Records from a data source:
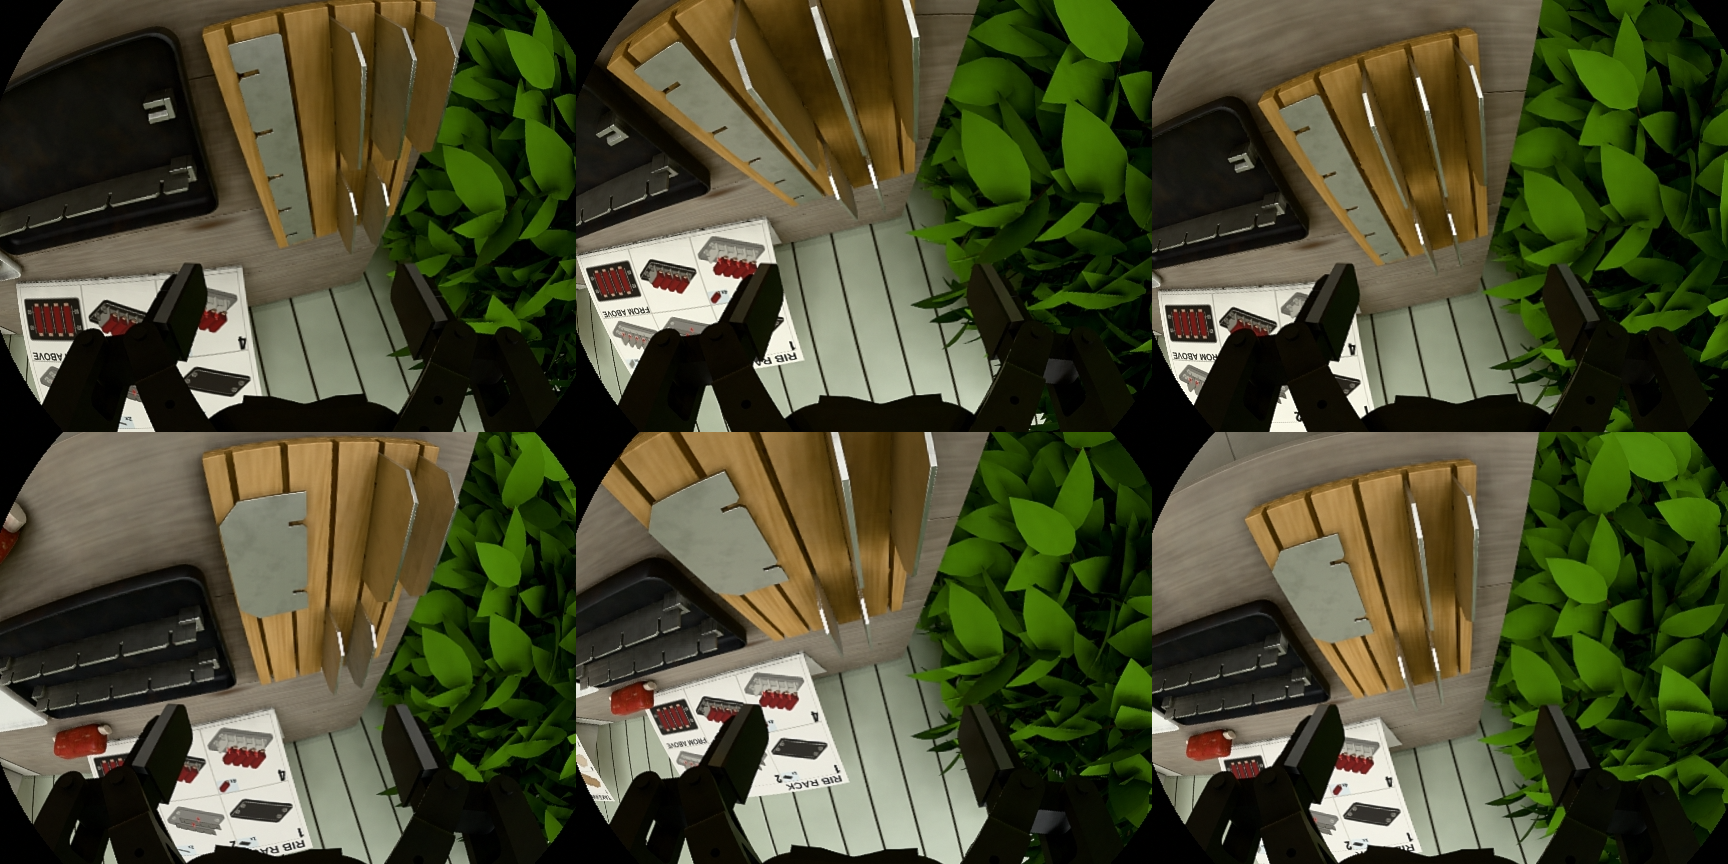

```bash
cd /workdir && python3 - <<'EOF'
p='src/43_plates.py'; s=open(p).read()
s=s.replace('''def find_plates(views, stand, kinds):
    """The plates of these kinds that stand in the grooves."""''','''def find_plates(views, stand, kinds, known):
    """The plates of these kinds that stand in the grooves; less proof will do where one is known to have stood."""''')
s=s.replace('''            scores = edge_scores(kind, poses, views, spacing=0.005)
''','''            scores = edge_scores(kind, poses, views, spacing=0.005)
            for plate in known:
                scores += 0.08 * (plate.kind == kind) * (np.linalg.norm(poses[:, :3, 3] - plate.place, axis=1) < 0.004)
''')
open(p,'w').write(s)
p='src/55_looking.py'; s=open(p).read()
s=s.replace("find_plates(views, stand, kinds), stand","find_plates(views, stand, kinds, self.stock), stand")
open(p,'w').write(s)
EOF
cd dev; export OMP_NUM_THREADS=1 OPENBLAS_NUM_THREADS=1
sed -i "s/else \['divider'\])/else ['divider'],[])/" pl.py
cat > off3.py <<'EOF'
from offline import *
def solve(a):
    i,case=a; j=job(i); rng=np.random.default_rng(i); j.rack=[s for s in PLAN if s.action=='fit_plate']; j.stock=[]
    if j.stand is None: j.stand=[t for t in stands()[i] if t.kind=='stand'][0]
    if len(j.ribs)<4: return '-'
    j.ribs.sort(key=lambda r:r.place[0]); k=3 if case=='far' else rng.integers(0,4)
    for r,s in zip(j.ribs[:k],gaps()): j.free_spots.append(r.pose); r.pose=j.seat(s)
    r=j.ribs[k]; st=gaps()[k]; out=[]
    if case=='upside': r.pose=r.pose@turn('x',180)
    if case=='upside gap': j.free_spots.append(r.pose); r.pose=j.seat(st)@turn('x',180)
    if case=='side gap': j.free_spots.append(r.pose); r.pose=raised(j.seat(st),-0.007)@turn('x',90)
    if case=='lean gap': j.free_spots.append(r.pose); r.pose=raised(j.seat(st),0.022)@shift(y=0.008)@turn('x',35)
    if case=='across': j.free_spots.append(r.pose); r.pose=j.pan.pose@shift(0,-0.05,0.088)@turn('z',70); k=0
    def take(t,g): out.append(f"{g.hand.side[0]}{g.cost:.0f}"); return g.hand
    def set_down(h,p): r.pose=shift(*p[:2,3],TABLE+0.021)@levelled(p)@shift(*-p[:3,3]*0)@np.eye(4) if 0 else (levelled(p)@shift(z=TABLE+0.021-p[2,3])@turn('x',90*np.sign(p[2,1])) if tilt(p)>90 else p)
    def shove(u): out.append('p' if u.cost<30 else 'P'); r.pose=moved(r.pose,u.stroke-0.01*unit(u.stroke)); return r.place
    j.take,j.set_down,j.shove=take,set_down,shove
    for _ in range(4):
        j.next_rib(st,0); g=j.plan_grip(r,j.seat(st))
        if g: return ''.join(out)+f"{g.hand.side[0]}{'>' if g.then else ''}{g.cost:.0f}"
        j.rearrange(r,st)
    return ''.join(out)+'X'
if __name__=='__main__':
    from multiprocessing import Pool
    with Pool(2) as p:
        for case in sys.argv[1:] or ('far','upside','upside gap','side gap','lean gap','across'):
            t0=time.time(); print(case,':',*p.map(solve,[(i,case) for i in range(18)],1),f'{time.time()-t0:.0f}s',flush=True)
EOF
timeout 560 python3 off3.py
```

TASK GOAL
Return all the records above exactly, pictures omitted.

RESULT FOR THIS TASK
```bash
cd /workdir && python3 - <<'EOF'
p='src/43_plates.py'; s=open(p).read()
s=s.replace('''def find_plates(views, stand, kinds):
    """The plates of these kinds that stand in the grooves."""''','''def find_plates(views, stand, kinds, known):
    """The plates of these kinds that stand in the grooves; less proof will do where one is known to have stood."""''')
s=s.replace('''            scores = edge_scores(kind, poses, views, spacing=0.005)
''','''            scores = edge_scores(kind, poses, views, spacing=0.005)
            for plate in known:
                scores += 0.08 * (plate.kind == kind) * (np.linalg.norm(poses[:, :3, 3] - plate.place, axis=1) < 0.004)
''')
open(p,'w').write(s)
p='src/55_looking.py'; s=open(p).read()
s=s.replace("find_plates(views, stand, kinds), stand","find_plates(views, stand, kinds, self.stock), stand")
open(p,'w').write(s)
EOF
cd dev; export OMP_NUM_THREADS=1 OPENBLAS_NUM_THREADS=1
sed -i "s/else \['divider'\])/else ['divider'],[])/" pl.py
cat > off3.py <<'EOF'
from offline import *
def solve(a):
    i,case=a; j=job(i); rng=np.random.default_rng(i); j.rack=[s for s in PLAN if s.action=='fit_plate']; j.stock=[]
    if j.stand is None: j.stand=[t for t in stands()[i] if t.kind=='stand'][0]
    if len(j.ribs)<4: return '-'
    j.ribs.sort(key=lambda r:r.place[0]); k=3 if case=='far' else rng.integers(0,4)
    for r,s in zip(j.ribs[:k],gaps()): j.free_spots.append(r.pose); r.pose=j.seat(s)
    r=j.ribs[k]; st=gaps()[k]; out=[]
    if case=='upside': r.pose=r.pose@turn('x',180)
    if case=='upside gap': j.free_spots.append(r.pose); r.pose=j.seat(st)@turn('x',180)
    if case=='side gap': j.free_spots.append(r.pose); r.pose=raised(j.seat(st),-0.007)@turn('x',90)
    if case=='lean gap': j.free_spots.append(r.pose); r.pose=raised(j.seat(st),0.022)@shift(y=0.008)@turn('x',35)
    if case=='across': j.free_spots.append(r.pose); r.pose=j.pan.pose@shift(0,-0.05,0.088)@turn('z',70); k=0
    def take(t,g): out.append(f"{g.hand.side[0]}{g.cost:.0f}"); return g.hand
    def set_down(h,p): r.pose=shift(*p[:2,3],TABLE+0.021)@levelled(p)@shift(*-p[:3,3]*0)@np.eye(4) if 0 else (levelled(p)@shift(z=TABLE+0.021-p[2,3])@turn('x',90*np.sign(p[2,1])) if tilt(p)>90 else p)
    def shove(u): out.append('p' if u.cost<30 else 'P'); r.pose=moved(r.pose,u.stroke-0.01*unit(u.stroke)); return r.place
    j.take,j.set_down,j.shove=take,set_down,shove
    for _ in range(4):
        j.next_rib(st,0); g=j.plan_grip(r,j.seat(st))
        if g: return ''.join(out)+f"{g.hand.side[0]}{'>' if g.then else ''}{g.cost:.0f}"
        j.rearrange(r,st)
    return ''.join(out)+'X'
if __name__=='__main__':
    from multiprocessing import Pool
    with Pool(2) as p:
        for case in sys.argv[1:] or ('far','upside','upside gap','side gap','lean gap','across'):
            t0=time.time(); print(case,':',*p.map(solve,[(i,case) for i in range(18)],1),f'{time.time()-t0:.0f}s',flush=True)
EOF
timeout 560 python3 off3.py
```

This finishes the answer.